Maurita Cardone
Leggi i suoi articoliNel corso di sei decenni di sperimentazioni, Joan Jonas (New York, 1936) ha definito e ridefinito il linguaggio della performance e della Video arte, intrecciando media e linguaggi. A lei il MoMA dedica «Joan Jonas: Good Night Good Morning», la più completa retrospettiva mai organizzata negli Stati Uniti del lavoro dell’artista oggi alla soglia dei novant’anni. Dal 17 marzo al 6 luglio le gallerie del sesto piano del museo newyorkese ospitano video, disegni, fotografie, installazione su larga scala, appunti, bozzetti e lettere che raccontano il percorso artistico e intellettuale di Jonas, dai primi esperimenti negli anni ’60 alle più recenti esplorazioni, rivelando la sua duratura influenza su generazioni di artisti.
Organizzata in ordine cronologico, la retrospettiva mette in luce quattro temi principali che attraversano l'opera di Jonas: performance, tecnologia, letteratura ed ecologia, elementi che si intrecciano nel suo lavoro e che si arricchiscono di progetto in progetto, pur cambiando mezzi espressivi. La mostra si apre con una proiezione del film in 16 mm «Wind» (1968), creato come versione outdoor di una performance inizialmente fatta all’interno. Come ha ricordato più volte l’artista, casualmente il film fu girato nel giorno più freddo e ventoso dell’anno: il risultato è una poetica coreografia in bianco e nero di corpi che interagiscono con lo spazio e la natura.

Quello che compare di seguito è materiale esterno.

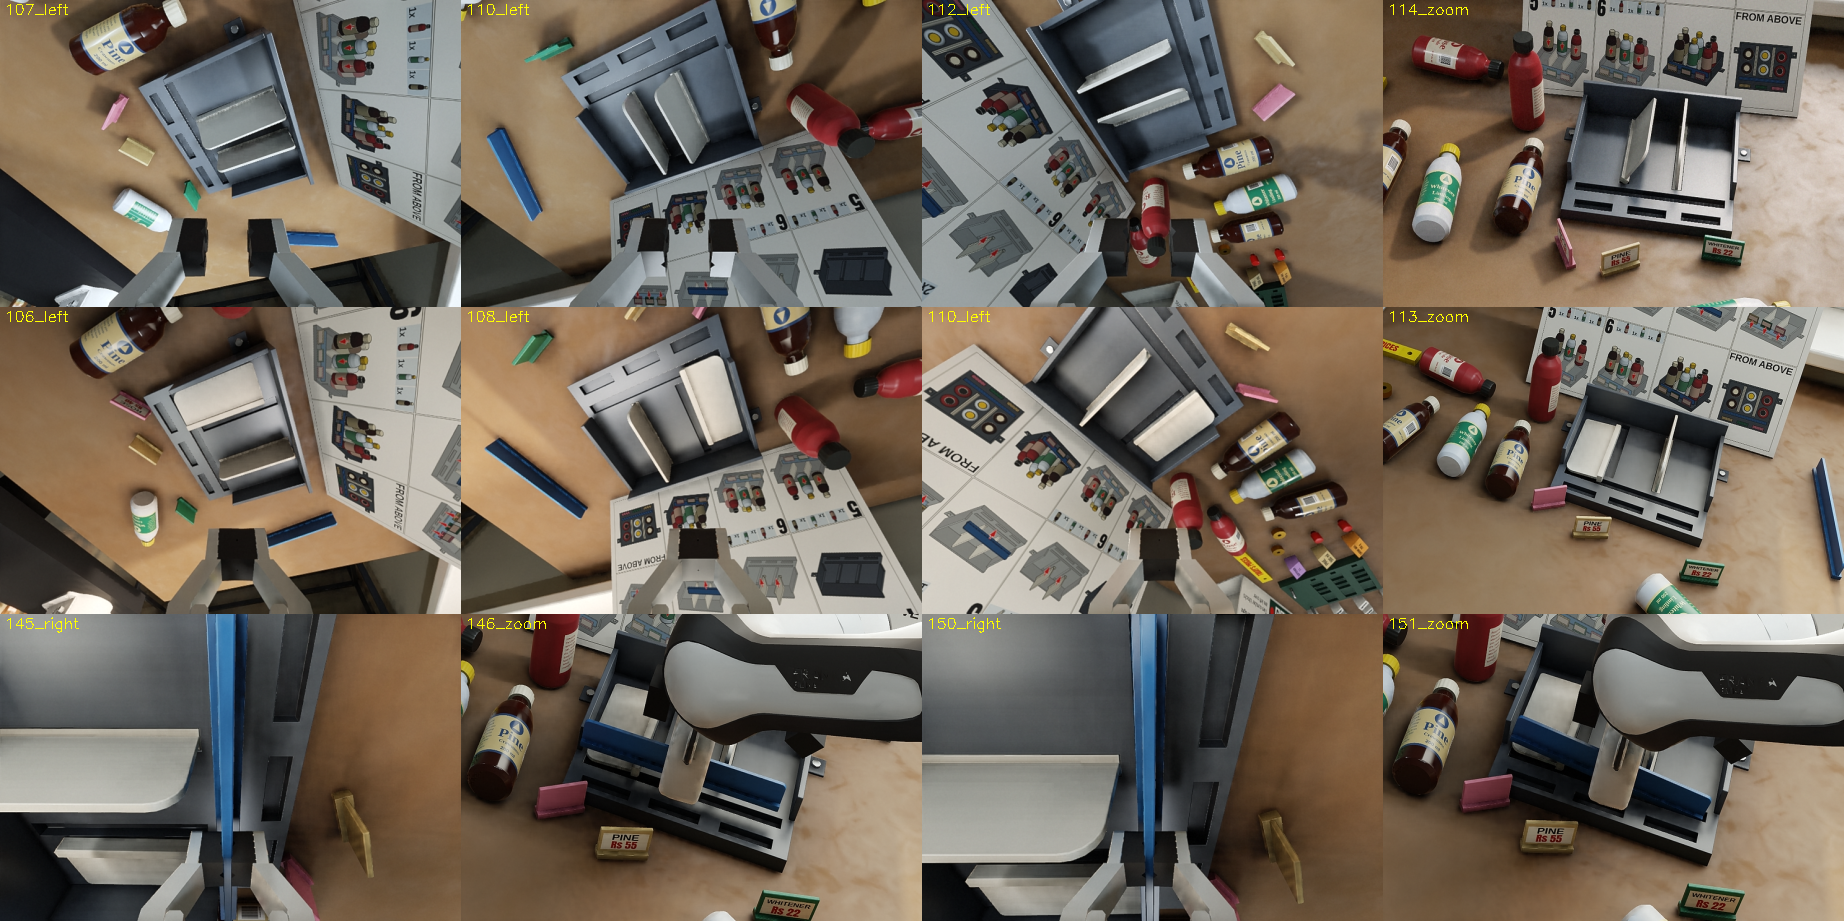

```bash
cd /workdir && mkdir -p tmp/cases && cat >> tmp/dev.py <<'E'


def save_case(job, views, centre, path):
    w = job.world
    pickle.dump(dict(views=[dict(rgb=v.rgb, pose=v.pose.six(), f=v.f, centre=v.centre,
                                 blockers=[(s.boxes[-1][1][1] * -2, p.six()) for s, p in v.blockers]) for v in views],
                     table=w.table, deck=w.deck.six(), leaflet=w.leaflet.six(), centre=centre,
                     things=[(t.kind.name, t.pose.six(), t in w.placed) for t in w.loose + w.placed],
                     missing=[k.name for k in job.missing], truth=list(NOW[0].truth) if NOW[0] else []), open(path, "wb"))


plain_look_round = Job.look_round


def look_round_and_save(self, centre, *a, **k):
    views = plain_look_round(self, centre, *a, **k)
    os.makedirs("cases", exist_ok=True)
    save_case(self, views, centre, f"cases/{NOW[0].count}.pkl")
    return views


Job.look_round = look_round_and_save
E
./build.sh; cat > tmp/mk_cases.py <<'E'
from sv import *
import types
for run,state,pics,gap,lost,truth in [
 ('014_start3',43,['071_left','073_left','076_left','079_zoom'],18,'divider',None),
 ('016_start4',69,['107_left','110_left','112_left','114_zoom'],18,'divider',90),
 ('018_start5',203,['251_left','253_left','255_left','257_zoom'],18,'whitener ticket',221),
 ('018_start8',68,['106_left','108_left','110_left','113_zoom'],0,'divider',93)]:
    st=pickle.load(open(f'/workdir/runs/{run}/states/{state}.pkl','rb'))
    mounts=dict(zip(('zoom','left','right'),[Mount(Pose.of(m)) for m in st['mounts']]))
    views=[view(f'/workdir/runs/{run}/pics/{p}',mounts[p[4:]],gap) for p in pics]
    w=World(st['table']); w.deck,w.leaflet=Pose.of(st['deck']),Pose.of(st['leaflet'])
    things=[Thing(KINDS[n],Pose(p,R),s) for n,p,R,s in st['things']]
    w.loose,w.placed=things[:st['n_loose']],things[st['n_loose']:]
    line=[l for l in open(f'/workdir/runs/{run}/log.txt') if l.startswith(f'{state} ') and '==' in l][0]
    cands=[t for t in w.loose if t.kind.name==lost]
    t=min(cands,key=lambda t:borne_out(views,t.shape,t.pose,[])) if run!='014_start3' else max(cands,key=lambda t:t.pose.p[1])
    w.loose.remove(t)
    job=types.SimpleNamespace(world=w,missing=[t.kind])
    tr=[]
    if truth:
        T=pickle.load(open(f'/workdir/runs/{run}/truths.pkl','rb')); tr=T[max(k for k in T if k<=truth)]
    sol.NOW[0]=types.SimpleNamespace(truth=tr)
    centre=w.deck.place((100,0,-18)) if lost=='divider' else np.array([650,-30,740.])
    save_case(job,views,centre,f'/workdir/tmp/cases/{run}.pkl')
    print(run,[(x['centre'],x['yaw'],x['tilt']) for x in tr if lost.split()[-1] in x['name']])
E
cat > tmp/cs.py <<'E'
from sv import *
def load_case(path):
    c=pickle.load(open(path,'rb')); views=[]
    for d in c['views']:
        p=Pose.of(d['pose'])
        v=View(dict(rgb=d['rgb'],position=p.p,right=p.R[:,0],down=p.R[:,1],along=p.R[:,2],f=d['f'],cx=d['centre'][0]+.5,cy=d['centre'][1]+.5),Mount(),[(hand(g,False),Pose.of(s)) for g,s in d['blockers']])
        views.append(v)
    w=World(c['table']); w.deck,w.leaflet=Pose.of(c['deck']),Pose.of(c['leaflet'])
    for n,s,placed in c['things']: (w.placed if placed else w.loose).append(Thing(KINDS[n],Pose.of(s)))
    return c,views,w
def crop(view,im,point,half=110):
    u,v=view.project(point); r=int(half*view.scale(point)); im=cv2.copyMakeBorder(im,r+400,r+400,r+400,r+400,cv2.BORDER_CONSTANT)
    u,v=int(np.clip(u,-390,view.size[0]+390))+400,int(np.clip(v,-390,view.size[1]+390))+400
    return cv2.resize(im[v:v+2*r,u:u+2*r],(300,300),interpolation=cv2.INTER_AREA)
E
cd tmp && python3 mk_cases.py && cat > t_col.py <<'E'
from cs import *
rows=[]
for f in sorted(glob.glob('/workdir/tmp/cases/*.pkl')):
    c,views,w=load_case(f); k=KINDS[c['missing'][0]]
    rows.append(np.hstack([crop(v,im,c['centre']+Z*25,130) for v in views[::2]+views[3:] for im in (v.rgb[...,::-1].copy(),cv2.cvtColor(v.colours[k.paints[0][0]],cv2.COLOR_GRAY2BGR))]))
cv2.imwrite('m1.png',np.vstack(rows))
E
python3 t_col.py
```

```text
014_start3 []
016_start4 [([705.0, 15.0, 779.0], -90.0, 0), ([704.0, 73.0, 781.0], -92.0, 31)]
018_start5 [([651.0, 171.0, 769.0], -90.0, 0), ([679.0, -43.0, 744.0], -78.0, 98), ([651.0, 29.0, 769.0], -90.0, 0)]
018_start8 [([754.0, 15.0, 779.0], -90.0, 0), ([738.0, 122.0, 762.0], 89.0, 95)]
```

Agli esordi della sua carriera Jonas si era dedicata alla scultura. Fu un’esperienza con il Judson Dance Theatre a innescare il cambiamento nella sua pratica artistica, portandola a sperimentare con il corpo in movimento, la performance e le nuove tecnologie. Le sue prime performances, cui spesso invitava a partecipare amici artisti come Gordon Matta-Clark, Tina Girouard e Pat Steir, si svolgono sullo sfondo dei paesaggi urbani di una New York allora in degrado.
Negli anni ’70, con l’avvento delle nuove tecnologie portatili, il video divenne il mezzo prescelto: è di quegli anni «Organic Honey’s Visual Telepathy» (1972), in cui Jonas crea un alter ego e la videocamera diventa uno specchio continuo. La retrospettiva raccoglie diverse opere della serie «Organic Honey», evidenziandone la contemporaneità della forma come del contenuto.
Più in là l’artista iniziò a mescolare i media, inventando un nuovo e stratificato linguaggio. Come ad esempio in «Mirage» (1976-1994-2005), opera in cui l’artista utilizza film, video, disegni e oggetti di scena ad evocare l’idea del rituale. La commistione tra media e generi emerge anche nell’uso di Jonas di favole, miti e poesia come fonte di ispirazione e base semantica di opere come «The Juniper Tree» (1976-1994), un’installazione performativa su larga scala basata sull’omonima storia dei fratelli Grimm.
Infine la mostra evidenzia come la natura sia un tema forte nell’opera di Jonas, a partire dagli esordi fino a lavori recenti, in cui entrano l’attenzione agli ecosistemi e la preoccupazione per la crisi ambientale, come in «Reanimation» (2010-2012-2013), una delle tante collaborazioni di Jonas con il musicista jazz Jason Moran o come nella collaborazione con lo scienziato David Gruber, culminata in una nuova commissione ispirata alla coscienza degli animali marini.